How a Common Economic Theory Could Help Save Endangered Frogs
A common theory that guides financial investment strategies may be a handy tool to protect an endangered Puerto Rican frog. A new study uses modern portfolio theory to identify future “investments” in natural resource management that may help managers decide which actions to take to protect coquí llanero populations in Puerto Rico.
The 17 species of coquí frogs, and their signature high-pitched chirp, are considered unofficial mascots of Puerto Rico. The entire population of coquí llanero frogs, the smallest and possibly most endangered of the island’s coquís, is limited to just three small freshwater wetlands on the island’s northern coast. This leaves them vulnerable to major storm events, rising sea-levels, and other changing climate conditions.
“There’s only so much the coquí can do on their own to avoid climate risks,” says Mitch Eaton, lead author of the study and SE CASC Research Ecologist. “So, it’s important that we think about how to manage and mitigate risk within this complex ecosystem.”
Modern portfolio theory comes from the field of economics and is a strategy that many of us have likely used to build a stable portfolio of retirement investments. When we make investments, we are participating in financial markets with risk and uncertainty. Modern portfolio theory says that the most stable investment portfolio within this uncertain environment is a combination of assets that respond in opposite ways to changing market conditions. For example, retirement investments are usually a mix of riskier stocks that have higher rewards and more conservative bonds that offer lower returns. How much you invest in stocks versus bonds within that portfolio is determined by how much risk you are willing to take.
But what do retirement accounts have to do with endangered frogs in Puerto Rico?
Natural resource managers also deal in assets and investments. Like the stock market, future environments and climates are uncertain, and managers make investments within this uncertainty, like purchasing parcels of land to place under protection, restoring habitats, and relocating species. In this study, the researchers evaluated whether modern portfolio theory could also be used to identify investment opportunities to help conserve the coquí.
“Diversification of investments is kind of a magic bullet for stability under future market uncertainty,” says Eaton. “The idea behind using modern portfolio theory is to manage risk under future climate uncertainty, and to help managers consider investments more carefully with realistic variables like budget constraints.”

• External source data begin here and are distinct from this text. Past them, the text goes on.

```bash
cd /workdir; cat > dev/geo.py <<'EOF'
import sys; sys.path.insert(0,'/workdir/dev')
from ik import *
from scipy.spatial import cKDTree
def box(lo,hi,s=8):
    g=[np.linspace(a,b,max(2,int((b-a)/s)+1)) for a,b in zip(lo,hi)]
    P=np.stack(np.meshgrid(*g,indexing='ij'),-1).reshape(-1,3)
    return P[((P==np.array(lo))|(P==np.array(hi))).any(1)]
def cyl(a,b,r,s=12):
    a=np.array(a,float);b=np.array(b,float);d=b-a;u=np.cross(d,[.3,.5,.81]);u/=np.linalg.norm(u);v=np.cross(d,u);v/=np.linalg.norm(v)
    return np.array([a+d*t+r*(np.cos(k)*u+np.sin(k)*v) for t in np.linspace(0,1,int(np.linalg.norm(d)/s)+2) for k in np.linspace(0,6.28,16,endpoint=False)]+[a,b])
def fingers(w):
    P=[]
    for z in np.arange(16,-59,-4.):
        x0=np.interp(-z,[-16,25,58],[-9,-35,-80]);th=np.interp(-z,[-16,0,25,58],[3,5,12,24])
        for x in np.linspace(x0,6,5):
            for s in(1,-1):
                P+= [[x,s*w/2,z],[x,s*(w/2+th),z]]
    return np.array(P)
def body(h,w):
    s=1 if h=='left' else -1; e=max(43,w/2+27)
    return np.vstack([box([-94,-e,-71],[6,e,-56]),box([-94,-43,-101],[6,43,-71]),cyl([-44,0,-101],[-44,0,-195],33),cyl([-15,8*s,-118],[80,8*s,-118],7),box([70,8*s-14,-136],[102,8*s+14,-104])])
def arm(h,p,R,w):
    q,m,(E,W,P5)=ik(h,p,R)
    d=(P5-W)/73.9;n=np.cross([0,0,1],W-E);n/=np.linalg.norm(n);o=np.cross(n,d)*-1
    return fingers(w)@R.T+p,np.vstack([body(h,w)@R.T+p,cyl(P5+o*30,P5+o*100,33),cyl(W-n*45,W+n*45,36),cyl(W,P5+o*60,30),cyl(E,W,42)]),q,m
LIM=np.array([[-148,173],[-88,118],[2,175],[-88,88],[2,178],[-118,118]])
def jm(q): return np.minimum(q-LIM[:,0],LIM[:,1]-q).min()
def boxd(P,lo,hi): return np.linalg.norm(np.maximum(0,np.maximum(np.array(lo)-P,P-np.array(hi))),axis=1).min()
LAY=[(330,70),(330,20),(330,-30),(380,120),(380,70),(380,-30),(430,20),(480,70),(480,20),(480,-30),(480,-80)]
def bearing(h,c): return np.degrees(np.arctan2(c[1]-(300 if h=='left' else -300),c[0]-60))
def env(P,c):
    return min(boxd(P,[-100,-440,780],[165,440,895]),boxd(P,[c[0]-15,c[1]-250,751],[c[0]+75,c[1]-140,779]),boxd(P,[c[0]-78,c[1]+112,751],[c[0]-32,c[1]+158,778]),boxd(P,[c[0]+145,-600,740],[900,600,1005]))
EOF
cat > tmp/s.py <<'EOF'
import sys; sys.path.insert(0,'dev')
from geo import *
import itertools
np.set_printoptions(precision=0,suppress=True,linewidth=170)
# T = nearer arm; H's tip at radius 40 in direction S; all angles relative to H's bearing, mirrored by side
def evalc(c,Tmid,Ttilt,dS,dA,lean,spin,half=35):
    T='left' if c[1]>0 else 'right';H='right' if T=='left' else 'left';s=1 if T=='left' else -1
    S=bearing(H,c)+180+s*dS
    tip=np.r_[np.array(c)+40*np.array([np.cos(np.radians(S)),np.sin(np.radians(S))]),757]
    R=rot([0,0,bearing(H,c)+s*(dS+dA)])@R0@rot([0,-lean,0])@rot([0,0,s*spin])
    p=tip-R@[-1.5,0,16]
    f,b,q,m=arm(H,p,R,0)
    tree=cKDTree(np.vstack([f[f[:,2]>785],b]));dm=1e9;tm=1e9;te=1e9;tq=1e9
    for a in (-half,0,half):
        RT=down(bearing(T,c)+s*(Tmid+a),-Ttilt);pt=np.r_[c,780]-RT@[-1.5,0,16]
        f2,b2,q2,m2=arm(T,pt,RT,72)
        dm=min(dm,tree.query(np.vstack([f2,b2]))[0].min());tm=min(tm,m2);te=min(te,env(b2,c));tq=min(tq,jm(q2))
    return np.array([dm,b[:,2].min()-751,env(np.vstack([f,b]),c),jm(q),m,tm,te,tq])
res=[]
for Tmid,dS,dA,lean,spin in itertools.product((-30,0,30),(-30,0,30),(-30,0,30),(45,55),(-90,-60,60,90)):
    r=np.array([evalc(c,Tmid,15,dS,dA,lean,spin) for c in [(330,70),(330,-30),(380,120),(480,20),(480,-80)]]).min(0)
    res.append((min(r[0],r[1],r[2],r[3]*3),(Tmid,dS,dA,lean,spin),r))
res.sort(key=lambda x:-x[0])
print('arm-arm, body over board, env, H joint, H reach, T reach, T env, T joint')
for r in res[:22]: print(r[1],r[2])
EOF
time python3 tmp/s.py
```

Researchers created models that took into account currently protected habitats, future sea-level rise scenarios, and future precipitation and temperature projections. They also incorporated a range of future funding levels, or rather, different amounts available for managers to invest.
Within this model, the researchers built two portfolio analyses that traded off cost and risk. One portfolio strategy maximized conservation benefits, constrained only by budget levels. The other portfolio strategy traded off potential benefits in favor of lowering risk, but also subject to funding constraints.
Under the benefit maximization strategy, the costs were minimized by investing in relocating frogs to already protected areas. Whereas under the risk-benefit tradeoff strategy, the model prioritized high cost investments of buying new parcels of land specifically to relocate the frogs, resulting in a lower risk of extinction. Using these portfolios, the study found that relying on existing protected areas may not be enough to mitigate future climate risks, and that investing to conserve additional habitats may be worth the cost.
The study also identified possible sites for the frogs on the eastern side of Puerto Rico, which came as a surprise to the researchers since the current distribution of the species is limited to the northern coast. This could offer managers more options to protect the coquí llanero by increasing the geographic footprint of the species.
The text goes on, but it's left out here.